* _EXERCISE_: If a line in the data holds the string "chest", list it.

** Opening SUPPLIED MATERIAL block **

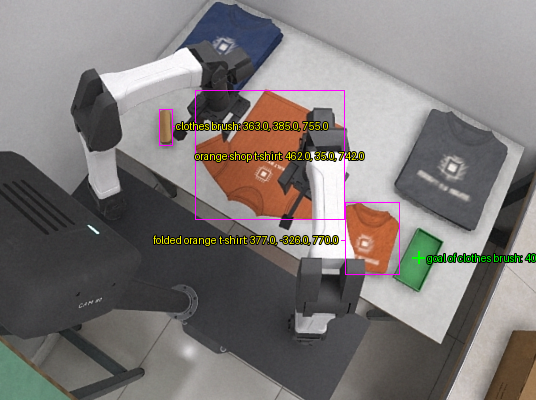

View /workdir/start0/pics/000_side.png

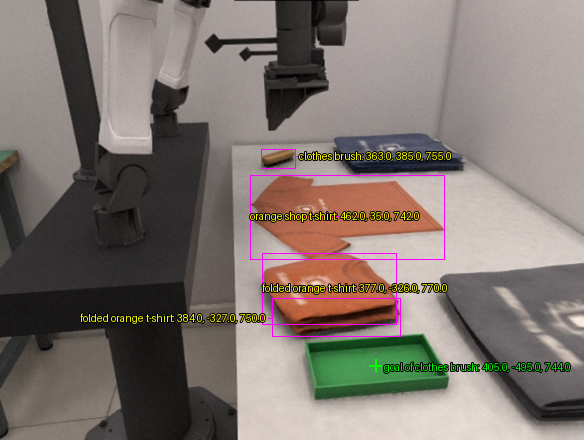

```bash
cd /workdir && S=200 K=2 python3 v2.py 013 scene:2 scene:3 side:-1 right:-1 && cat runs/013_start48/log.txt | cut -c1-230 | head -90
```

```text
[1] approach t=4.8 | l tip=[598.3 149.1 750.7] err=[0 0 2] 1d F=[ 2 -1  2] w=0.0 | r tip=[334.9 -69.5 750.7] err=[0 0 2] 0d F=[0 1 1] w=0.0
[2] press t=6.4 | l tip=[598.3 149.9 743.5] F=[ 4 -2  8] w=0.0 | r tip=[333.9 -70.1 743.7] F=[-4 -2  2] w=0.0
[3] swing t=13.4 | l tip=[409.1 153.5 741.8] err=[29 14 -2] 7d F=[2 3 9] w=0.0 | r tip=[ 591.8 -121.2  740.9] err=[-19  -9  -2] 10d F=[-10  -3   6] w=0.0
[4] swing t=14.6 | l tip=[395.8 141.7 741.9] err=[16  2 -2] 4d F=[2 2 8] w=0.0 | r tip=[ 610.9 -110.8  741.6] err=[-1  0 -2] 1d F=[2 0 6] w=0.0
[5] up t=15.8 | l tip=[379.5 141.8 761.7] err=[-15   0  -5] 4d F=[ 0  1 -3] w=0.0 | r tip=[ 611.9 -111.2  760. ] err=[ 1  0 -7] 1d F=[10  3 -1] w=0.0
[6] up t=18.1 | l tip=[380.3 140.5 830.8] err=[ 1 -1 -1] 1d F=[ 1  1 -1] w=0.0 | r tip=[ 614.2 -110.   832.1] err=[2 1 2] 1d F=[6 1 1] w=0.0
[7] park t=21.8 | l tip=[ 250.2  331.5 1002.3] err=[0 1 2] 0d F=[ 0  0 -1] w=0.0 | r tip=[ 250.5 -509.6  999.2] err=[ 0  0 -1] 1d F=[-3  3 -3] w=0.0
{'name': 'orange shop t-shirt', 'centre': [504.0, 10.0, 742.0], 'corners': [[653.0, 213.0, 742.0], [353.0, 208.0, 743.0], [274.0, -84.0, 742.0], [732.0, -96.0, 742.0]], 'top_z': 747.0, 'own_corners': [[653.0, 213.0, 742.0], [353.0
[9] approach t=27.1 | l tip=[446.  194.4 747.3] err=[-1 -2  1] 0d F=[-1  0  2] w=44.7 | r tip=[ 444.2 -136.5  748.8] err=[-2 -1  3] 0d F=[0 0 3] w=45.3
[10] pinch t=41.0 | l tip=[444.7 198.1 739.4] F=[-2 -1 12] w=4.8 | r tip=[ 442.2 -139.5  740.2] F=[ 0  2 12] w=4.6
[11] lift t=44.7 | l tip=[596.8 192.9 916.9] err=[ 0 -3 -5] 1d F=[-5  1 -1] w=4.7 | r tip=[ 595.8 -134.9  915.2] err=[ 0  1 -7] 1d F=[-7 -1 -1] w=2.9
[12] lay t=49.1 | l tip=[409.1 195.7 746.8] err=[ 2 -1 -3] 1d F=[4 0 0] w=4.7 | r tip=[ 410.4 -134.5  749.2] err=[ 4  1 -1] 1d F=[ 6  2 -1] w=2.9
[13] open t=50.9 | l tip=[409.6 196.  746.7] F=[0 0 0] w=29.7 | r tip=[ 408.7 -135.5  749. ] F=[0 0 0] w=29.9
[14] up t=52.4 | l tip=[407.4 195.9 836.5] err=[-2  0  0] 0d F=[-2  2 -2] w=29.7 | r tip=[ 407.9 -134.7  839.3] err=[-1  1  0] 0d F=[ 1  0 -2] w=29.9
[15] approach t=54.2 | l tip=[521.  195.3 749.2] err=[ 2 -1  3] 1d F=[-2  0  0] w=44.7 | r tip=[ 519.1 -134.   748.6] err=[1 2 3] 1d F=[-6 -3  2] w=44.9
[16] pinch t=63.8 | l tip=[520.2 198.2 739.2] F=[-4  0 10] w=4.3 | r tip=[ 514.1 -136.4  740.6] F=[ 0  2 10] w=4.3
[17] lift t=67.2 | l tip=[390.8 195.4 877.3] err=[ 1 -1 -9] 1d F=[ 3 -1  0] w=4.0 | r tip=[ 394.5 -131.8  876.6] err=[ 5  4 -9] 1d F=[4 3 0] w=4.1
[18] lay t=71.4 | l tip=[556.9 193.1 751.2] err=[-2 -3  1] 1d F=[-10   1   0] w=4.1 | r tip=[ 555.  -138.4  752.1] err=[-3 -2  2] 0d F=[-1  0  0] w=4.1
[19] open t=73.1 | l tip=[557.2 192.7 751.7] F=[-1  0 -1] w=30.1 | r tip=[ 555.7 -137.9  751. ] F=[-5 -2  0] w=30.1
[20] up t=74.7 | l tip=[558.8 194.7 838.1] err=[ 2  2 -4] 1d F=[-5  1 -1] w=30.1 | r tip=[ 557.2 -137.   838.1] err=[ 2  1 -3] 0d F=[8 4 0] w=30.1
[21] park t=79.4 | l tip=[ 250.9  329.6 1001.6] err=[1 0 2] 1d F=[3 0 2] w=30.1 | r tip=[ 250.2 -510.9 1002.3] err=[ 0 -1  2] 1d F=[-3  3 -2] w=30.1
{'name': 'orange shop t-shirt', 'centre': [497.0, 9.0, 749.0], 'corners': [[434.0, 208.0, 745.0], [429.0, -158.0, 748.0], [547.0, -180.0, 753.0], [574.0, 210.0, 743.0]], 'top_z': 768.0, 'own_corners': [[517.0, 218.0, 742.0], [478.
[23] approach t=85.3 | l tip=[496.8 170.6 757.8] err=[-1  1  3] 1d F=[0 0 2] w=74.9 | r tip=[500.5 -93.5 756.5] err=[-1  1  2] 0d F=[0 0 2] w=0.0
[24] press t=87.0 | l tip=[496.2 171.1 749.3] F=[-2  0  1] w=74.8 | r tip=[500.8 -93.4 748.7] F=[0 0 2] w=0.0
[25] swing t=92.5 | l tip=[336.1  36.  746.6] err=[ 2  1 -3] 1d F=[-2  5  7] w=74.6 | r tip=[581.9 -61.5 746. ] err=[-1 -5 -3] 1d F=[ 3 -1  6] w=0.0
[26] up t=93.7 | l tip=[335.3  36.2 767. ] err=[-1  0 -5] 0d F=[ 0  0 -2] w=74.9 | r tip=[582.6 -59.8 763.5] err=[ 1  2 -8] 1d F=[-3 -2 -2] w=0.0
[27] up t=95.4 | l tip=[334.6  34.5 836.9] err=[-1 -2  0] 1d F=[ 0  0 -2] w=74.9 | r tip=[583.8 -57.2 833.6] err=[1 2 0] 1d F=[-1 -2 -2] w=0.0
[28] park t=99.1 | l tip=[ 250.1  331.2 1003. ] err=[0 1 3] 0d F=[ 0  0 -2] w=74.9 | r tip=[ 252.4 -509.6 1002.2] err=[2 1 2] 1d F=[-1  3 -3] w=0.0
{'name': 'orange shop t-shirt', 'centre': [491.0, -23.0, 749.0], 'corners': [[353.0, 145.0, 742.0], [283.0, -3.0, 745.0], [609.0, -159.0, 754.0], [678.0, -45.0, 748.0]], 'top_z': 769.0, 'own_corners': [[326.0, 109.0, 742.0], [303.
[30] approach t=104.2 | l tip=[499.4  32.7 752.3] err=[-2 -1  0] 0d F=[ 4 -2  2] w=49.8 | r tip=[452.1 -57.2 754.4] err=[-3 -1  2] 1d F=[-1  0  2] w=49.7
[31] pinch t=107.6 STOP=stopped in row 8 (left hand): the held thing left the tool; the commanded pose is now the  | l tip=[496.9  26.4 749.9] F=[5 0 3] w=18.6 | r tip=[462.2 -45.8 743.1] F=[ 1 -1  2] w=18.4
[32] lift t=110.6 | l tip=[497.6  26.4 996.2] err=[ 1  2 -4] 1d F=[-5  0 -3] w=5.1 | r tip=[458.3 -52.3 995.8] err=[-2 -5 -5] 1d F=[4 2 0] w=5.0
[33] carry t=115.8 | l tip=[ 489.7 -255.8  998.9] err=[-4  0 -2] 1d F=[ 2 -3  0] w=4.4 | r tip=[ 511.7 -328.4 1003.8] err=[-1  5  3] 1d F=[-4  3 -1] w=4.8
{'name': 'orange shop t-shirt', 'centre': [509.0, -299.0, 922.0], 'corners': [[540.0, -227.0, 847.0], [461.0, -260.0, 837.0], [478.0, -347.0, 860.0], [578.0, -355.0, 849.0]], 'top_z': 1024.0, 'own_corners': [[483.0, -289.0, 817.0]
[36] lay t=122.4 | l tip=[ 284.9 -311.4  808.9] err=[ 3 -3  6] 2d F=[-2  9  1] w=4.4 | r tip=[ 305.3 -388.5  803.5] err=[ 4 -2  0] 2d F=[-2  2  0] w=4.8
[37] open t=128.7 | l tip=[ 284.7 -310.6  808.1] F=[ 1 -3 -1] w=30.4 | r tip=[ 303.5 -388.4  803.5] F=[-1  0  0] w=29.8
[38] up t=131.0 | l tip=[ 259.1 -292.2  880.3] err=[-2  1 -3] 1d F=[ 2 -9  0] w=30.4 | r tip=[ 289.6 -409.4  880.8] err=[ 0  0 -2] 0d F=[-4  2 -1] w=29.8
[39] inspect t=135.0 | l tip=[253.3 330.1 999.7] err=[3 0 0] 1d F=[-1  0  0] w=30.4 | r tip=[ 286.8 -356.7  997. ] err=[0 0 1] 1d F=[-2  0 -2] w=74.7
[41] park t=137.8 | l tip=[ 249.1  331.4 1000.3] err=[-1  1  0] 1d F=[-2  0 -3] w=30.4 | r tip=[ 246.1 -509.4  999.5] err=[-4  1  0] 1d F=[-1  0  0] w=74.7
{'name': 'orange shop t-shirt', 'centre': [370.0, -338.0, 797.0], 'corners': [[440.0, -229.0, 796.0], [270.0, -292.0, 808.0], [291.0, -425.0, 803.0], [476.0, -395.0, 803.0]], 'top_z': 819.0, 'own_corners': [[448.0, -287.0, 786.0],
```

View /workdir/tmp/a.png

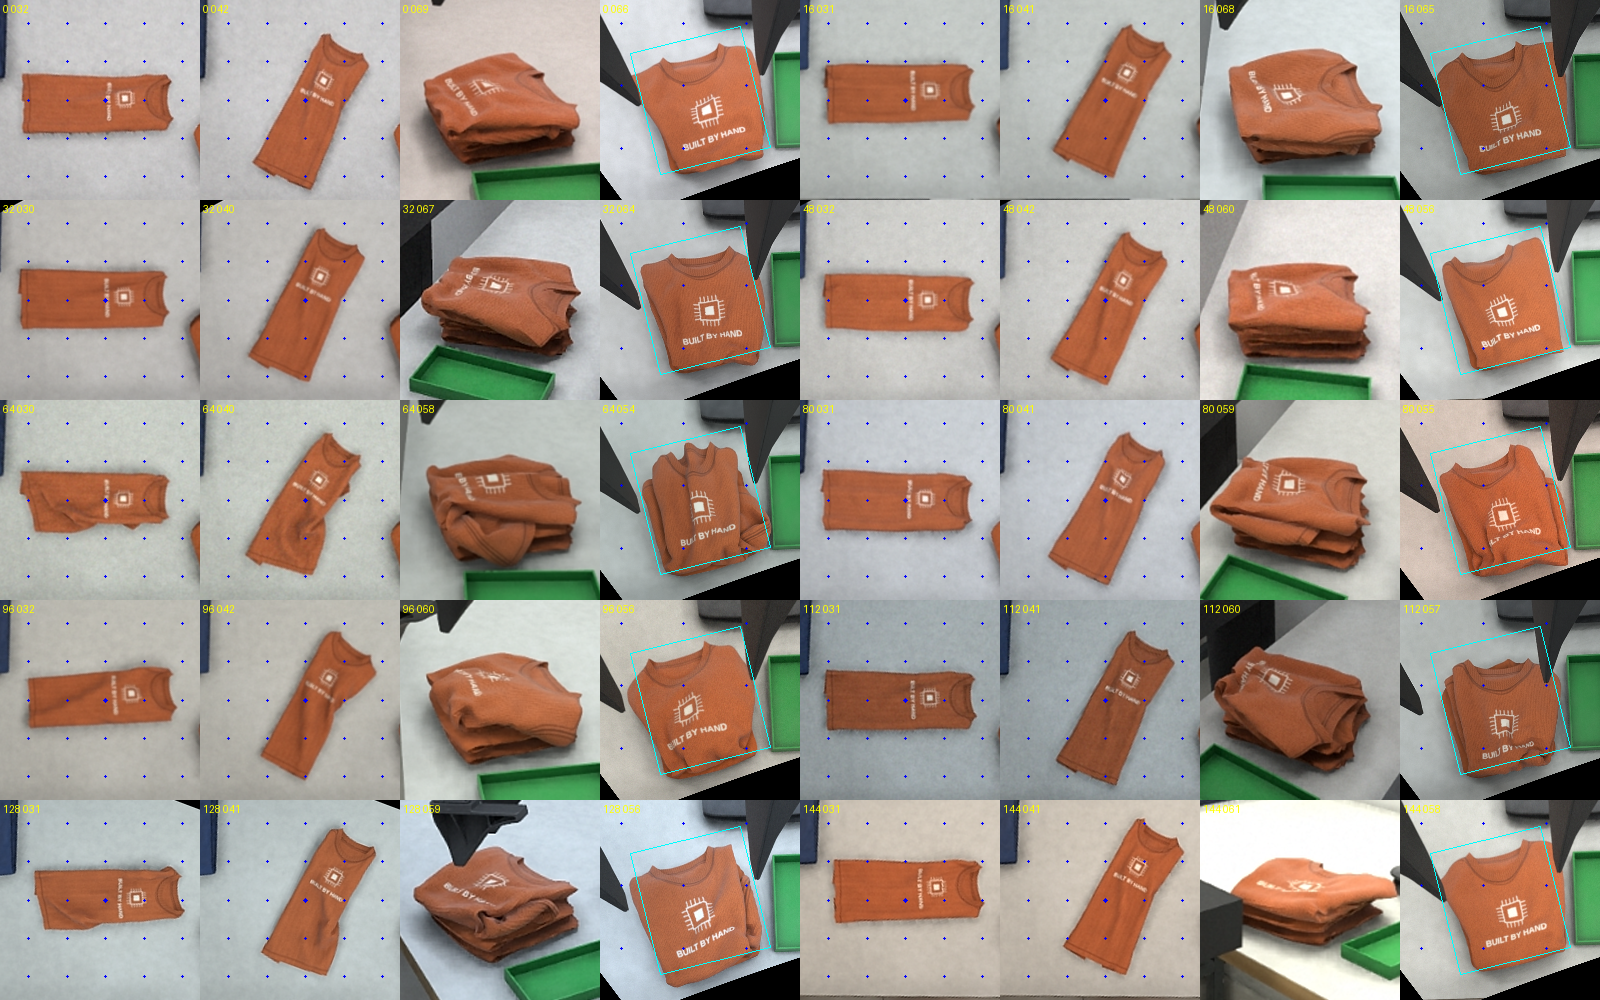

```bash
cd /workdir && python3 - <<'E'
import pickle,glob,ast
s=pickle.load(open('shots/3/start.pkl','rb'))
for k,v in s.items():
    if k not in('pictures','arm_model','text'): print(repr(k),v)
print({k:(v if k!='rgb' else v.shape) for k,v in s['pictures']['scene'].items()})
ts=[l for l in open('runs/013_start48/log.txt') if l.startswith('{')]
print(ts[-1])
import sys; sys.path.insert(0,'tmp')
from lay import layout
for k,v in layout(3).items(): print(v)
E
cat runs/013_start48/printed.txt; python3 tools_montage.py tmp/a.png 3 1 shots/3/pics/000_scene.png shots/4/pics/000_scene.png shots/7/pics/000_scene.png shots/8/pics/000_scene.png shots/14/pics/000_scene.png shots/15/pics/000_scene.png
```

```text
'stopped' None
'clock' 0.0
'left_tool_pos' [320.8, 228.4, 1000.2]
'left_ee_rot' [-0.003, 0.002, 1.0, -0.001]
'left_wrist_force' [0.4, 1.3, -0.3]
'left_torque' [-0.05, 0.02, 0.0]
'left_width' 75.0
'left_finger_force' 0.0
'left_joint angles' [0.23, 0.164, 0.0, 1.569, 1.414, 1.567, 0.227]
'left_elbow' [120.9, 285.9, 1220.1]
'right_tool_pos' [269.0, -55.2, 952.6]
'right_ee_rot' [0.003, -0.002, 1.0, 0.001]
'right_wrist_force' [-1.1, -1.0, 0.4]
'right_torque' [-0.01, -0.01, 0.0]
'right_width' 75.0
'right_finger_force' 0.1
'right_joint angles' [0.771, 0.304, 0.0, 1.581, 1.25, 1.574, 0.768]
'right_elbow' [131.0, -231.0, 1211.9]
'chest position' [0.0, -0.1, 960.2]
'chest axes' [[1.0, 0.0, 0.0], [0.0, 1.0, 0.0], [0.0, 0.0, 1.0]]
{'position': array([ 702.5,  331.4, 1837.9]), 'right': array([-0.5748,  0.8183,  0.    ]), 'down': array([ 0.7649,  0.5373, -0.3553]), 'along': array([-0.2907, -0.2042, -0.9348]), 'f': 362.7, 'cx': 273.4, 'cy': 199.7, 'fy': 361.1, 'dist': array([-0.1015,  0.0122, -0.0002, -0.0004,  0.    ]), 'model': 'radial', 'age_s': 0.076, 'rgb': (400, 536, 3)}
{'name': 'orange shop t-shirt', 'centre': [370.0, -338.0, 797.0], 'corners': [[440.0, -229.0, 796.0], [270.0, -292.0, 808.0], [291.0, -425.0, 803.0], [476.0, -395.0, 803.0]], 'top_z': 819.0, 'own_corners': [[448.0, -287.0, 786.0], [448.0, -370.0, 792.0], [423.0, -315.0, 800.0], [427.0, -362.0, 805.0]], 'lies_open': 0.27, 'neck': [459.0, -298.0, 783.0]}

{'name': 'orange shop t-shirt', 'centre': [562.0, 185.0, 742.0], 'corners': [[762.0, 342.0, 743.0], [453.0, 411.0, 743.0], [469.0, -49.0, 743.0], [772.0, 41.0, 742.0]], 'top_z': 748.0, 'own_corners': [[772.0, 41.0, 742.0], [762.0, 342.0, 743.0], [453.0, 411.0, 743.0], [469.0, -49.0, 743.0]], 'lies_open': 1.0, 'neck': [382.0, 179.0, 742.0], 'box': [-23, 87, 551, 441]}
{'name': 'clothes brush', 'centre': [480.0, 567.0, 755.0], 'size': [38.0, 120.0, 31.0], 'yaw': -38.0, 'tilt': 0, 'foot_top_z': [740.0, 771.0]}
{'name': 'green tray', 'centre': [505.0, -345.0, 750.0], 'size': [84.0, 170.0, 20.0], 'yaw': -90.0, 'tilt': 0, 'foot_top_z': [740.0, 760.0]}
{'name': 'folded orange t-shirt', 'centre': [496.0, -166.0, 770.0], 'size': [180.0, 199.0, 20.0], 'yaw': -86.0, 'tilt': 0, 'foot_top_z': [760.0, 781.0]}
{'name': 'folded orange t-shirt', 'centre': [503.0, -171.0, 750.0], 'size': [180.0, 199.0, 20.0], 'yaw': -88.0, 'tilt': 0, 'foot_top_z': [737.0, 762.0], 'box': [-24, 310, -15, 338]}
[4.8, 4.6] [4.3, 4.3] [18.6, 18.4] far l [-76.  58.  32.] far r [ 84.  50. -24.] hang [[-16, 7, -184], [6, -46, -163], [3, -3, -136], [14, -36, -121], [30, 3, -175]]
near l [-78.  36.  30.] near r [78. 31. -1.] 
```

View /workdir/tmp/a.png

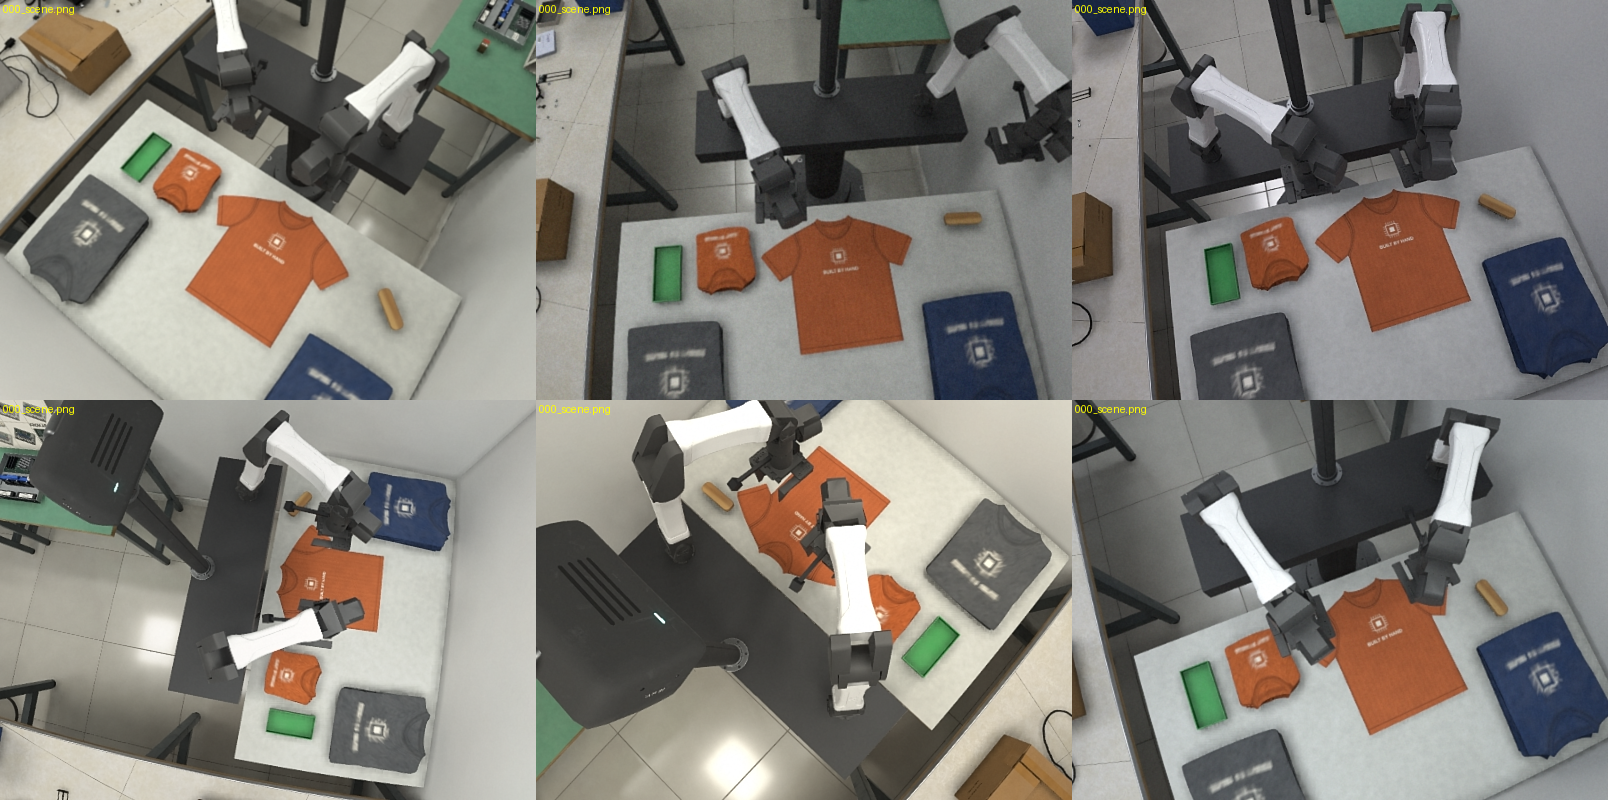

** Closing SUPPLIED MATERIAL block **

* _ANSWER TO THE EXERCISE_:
'chest position' [0.0, -0.1, 960.2]
'chest axes' [[1.0, 0.0, 0.0], [0.0, 1.0, 0.0], [0.0, 0.0, 1.0]]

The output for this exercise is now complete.